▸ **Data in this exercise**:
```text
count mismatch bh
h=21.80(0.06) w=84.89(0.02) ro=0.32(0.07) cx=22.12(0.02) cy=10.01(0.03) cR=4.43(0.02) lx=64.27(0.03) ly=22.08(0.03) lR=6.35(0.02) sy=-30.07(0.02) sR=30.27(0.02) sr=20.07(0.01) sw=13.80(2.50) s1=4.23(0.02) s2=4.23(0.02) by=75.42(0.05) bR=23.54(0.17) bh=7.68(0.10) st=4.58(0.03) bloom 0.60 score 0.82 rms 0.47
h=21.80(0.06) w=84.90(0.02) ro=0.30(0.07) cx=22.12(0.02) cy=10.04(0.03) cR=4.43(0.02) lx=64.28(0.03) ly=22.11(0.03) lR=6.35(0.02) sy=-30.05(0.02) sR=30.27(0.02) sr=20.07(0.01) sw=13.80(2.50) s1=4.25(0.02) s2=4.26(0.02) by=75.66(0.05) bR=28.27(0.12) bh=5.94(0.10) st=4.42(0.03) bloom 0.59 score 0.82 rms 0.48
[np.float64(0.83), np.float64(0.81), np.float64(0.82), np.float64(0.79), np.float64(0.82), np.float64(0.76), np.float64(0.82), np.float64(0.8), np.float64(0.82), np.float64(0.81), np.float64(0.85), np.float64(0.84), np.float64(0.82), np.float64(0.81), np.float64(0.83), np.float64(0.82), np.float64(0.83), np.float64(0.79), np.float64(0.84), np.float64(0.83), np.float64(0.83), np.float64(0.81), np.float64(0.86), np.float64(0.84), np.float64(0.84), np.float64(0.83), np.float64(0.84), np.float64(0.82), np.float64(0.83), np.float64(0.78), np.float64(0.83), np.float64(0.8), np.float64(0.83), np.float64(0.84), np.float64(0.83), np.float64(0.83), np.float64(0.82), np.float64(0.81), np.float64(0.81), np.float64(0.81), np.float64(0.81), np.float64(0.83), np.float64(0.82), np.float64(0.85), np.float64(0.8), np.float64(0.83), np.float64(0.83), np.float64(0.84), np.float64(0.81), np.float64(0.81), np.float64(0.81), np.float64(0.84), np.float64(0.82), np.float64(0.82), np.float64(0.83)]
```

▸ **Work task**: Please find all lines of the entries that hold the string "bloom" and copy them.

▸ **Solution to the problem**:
h=21.80(0.06) w=84.89(0.02) ro=0.32(0.07) cx=22.12(0.02) cy=10.01(0.03) cR=4.43(0.02) lx=64.27(0.03) ly=22.08(0.03) lR=6.35(0.02) sy=-30.07(0.02) sR=30.27(0.02) sr=20.07(0.01) sw=13.80(2.50) s1=4.23(0.02) s2=4.23(0.02) by=75.42(0.05) bR=23.54(0.17) bh=7.68(0.10) st=4.58(0.03) bloom 0.60 score 0.82 rms 0.47
h=21.80(0.06) w=84.90(0.02) ro=0.30(0.07) cx=22.12(0.02) cy=10.04(0.03) cR=4.43(0.02) lx=64.28(0.03) ly=22.11(0.03) lR=6.35(0.02) sy=-30.05(0.02) sR=30.27(0.02) sr=20.07(0.01) sw=13.80(2.50) s1=4.25(0.02) s2=4.26(0.02) by=75.66(0.05) bR=28.27(0.12) bh=5.94(0.10) st=4.42(0.03) bloom 0.59 score 0.82 rms 0.48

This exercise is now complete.